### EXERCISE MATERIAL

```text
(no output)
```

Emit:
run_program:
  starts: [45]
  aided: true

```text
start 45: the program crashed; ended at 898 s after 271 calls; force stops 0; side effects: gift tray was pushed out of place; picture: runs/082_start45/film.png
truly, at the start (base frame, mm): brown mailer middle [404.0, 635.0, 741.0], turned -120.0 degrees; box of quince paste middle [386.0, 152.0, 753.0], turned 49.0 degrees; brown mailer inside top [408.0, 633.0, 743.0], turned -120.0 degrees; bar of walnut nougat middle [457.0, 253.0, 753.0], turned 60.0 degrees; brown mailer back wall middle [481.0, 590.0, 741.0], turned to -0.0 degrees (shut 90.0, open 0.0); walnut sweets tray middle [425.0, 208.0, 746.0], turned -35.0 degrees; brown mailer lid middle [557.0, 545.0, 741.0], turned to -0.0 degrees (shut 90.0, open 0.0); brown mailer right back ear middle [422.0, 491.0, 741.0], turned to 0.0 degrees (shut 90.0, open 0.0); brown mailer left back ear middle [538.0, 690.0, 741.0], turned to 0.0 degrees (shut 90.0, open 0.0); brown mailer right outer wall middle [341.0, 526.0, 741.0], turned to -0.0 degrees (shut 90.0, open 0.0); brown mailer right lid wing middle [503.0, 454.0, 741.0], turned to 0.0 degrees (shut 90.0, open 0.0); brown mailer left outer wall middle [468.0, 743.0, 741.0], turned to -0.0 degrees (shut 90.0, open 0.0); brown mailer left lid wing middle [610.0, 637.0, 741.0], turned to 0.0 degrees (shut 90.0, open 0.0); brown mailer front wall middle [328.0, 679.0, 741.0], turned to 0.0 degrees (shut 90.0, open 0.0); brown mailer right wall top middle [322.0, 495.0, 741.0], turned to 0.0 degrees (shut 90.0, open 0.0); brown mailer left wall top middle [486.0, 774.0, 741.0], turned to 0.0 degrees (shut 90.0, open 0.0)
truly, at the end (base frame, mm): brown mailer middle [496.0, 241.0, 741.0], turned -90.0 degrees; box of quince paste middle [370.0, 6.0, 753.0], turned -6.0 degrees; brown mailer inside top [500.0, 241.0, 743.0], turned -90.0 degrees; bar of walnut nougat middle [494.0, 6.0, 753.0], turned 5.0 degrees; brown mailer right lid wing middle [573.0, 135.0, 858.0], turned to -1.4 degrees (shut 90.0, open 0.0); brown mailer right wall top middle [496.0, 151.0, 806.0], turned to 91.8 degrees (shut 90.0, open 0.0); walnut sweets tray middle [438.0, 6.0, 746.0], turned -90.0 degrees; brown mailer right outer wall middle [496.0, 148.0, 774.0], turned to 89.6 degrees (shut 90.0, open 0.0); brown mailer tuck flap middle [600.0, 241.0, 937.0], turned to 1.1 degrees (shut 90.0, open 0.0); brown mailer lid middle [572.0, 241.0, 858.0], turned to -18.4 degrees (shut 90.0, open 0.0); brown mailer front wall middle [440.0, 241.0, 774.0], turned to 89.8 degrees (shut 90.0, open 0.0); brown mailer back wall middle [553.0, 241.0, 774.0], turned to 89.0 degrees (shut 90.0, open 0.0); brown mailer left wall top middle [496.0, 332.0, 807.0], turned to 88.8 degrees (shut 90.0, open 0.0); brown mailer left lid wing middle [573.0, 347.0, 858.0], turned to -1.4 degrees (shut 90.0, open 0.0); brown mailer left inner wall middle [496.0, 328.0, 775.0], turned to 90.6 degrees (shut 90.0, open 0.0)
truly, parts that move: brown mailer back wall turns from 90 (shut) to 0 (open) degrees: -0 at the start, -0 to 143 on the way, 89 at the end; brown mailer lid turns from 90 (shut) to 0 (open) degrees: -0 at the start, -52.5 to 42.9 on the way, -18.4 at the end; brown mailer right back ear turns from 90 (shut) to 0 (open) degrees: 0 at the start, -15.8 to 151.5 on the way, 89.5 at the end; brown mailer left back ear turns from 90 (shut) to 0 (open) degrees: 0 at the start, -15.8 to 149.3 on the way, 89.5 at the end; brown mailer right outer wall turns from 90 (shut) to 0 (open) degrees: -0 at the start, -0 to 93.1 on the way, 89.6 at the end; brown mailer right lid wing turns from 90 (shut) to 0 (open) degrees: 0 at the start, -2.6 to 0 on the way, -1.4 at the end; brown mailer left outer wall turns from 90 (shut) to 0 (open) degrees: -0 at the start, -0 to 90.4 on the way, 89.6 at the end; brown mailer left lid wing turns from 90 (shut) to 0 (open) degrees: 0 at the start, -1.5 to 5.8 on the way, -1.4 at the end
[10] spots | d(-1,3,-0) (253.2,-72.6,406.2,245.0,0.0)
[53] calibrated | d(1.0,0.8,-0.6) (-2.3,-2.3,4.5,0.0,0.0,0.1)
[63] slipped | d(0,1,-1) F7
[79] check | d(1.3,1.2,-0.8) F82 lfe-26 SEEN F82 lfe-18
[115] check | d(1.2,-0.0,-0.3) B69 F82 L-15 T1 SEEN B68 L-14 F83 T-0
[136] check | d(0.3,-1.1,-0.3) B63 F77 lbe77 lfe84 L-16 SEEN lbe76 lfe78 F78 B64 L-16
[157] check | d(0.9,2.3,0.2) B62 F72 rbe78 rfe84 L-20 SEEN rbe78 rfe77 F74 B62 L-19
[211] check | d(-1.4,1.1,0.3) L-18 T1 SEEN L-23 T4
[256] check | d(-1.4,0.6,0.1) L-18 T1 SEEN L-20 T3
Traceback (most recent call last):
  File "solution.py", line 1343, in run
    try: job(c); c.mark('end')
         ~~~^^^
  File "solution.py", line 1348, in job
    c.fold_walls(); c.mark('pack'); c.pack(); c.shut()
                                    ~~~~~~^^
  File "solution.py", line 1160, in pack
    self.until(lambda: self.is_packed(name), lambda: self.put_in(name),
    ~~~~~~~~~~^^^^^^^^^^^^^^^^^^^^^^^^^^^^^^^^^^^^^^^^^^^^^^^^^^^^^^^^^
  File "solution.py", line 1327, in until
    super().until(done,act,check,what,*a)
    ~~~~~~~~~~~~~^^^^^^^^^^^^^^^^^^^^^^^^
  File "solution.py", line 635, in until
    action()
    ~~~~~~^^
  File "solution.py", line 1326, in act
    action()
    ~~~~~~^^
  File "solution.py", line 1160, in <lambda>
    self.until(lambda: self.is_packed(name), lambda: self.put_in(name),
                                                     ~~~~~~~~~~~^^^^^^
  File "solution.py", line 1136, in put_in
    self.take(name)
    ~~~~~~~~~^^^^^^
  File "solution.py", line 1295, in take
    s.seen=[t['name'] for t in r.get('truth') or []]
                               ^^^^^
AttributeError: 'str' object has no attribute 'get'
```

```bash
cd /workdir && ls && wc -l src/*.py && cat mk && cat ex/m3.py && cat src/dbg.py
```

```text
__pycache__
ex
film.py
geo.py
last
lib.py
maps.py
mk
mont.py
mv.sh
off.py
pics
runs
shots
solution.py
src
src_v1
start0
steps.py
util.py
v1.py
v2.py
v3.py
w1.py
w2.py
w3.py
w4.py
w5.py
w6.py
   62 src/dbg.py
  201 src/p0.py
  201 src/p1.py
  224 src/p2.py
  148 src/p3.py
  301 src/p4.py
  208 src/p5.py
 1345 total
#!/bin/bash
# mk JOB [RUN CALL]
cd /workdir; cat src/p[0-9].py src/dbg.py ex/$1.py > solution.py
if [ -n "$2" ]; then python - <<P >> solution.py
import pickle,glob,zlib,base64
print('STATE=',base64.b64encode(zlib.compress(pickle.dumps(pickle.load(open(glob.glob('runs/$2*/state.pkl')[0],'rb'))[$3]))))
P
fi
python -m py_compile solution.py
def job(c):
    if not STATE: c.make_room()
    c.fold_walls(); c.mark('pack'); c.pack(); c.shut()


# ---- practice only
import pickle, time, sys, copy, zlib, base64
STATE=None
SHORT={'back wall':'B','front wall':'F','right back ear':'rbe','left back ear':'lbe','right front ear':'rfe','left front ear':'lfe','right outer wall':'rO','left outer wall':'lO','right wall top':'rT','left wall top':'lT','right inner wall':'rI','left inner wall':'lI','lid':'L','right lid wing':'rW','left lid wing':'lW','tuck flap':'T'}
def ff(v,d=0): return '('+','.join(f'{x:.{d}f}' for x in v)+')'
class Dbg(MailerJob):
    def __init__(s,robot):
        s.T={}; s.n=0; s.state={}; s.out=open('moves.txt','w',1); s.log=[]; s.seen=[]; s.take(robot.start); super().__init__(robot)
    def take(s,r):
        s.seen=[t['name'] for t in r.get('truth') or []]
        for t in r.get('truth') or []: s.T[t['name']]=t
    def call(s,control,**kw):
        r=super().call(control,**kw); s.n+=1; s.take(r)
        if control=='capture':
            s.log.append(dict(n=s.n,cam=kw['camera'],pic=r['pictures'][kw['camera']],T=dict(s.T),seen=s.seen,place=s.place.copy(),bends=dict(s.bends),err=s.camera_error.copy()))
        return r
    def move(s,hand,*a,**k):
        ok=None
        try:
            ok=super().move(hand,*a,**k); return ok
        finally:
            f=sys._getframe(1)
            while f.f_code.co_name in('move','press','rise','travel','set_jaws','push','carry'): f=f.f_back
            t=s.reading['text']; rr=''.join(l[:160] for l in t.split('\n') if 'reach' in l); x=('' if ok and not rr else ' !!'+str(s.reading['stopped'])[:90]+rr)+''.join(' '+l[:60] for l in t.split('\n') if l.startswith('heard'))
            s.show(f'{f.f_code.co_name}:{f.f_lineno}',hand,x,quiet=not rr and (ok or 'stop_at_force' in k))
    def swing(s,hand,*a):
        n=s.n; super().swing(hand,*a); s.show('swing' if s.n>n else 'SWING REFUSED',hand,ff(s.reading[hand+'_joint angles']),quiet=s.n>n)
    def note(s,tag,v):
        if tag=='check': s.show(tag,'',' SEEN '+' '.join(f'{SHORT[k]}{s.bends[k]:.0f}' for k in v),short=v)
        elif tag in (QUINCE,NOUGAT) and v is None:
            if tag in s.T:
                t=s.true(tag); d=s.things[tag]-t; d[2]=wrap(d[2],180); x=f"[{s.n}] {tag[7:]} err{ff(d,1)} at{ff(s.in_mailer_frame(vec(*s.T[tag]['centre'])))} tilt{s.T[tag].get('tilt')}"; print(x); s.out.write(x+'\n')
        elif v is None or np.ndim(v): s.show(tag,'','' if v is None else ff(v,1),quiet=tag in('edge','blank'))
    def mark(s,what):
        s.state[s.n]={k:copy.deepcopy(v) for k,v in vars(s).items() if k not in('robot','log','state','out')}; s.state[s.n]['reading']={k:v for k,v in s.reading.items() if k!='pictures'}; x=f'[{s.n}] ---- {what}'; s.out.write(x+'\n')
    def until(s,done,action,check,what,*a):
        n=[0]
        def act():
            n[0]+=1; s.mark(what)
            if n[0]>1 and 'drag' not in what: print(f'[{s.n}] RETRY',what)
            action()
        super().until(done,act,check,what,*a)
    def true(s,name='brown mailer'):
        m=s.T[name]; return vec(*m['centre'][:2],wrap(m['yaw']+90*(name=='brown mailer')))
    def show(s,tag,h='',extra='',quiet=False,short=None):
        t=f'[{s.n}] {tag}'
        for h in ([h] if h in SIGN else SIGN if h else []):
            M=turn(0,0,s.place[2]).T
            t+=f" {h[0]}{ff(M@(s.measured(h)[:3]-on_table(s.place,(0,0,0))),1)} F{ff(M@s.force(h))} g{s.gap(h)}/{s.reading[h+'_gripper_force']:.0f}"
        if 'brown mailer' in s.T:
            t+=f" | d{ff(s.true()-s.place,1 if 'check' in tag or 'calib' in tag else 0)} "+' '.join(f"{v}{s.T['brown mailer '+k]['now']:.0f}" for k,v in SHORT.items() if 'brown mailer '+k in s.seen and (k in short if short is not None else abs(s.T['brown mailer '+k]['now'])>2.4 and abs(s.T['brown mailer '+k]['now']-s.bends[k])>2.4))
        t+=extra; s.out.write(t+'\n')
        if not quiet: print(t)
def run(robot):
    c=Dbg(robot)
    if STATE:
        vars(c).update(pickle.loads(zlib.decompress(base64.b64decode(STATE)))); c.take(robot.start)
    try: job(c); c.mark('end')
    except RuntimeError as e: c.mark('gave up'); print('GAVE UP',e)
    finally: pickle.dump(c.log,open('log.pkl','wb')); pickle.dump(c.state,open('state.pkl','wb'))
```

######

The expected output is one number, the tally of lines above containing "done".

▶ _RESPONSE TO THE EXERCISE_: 3